The feeling of peace was short-lived, however; as we pulled up to the apartment, there was just a bit of daylight left. I still had a nagging feeling inside: Was there one last person searching for what we had to offer before I called it quits? I could always pack later; I talked my companion into heading back out on the street. After an hour of tracting, though, we hadn’t had any better luck than on any other evening. The sun set and it was growing late; a knock on one last door gave me my final chance to finish with a bang. An old, tough-as-nails woman opened the door. Shockingly, she let us in. We began to introduce ourselves, but she interrupted us.

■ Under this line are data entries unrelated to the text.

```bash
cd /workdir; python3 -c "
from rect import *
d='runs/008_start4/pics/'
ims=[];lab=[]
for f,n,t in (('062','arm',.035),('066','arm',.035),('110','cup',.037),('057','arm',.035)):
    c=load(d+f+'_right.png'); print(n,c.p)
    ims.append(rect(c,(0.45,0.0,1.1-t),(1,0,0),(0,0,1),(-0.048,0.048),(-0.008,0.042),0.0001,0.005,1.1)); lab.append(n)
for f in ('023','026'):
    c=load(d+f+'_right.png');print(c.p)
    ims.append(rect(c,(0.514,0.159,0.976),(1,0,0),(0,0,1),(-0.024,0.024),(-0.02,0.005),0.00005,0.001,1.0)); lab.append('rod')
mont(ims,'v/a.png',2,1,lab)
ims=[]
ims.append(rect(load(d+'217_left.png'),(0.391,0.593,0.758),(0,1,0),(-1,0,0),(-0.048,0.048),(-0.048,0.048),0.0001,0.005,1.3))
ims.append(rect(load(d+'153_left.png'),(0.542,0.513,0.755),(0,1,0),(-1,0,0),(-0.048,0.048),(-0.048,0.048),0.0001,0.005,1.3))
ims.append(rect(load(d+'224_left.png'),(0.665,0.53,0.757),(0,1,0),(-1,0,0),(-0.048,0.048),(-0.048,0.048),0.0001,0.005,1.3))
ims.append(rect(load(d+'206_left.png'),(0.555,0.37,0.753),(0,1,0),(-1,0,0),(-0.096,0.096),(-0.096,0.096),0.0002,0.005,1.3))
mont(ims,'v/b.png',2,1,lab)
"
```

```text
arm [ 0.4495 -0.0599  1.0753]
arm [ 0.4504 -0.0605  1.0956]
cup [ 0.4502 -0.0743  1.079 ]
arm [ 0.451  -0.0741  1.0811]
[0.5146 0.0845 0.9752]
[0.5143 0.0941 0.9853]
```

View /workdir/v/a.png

“Show me your hands,” she said. Curious, we extended our hands. She proceeded to take our hands into hers, turned them over and stroked our palms. My companion and I glanced at each other with a cringing look that said, Weird! She threw our hands down in disgust. Wrinkled and calloused, she showed the signs of a life of poverty, hard labor, and unending struggles.

“You’ve both got girl hands,” she remarked snidely, “Soft as a baby’s bottom!”

I looked at my hands. They had long since lost their calluses from my summer stints shoveling manure and loading palettes – were they really that soft, though?

She shook her head and sat back down on her couch. “You’ve never worked a day in your lives,” she mumbled.

My companion and I looked at each other again, not knowing whether to laugh or to get defensive about the accusation. But the old lady spoke up, never giving us the chance to voice an objection.

“And you’ve come here to tell me something about life?” she shouted, “Get out of here!”

So that was it: the final contact before my return to civilian life; if nothing else, at least my ministry had ended on a humorous note. If she had seen me cleaning out my suitcase that night, however, perhaps she might have changed her mind. I went through my belongings and threw out my worn-out items: my suit pants with dismembered socks sewn into the crotch as makeshift patches, my smelly shoes with holes worn right through the soles, my pit-stained rags that in a former life had been crisp, white dress shirts at Mr. Mac. If she had taken a peek at these souvenirs of service and the other relics filling the wastebasket that night, she might have understood something about the labor of love. Despite my baby-butt hands, I felt confident that I had “fought the fight, finished the race, warred the warfare,” and – ultimately – “kept the faith.”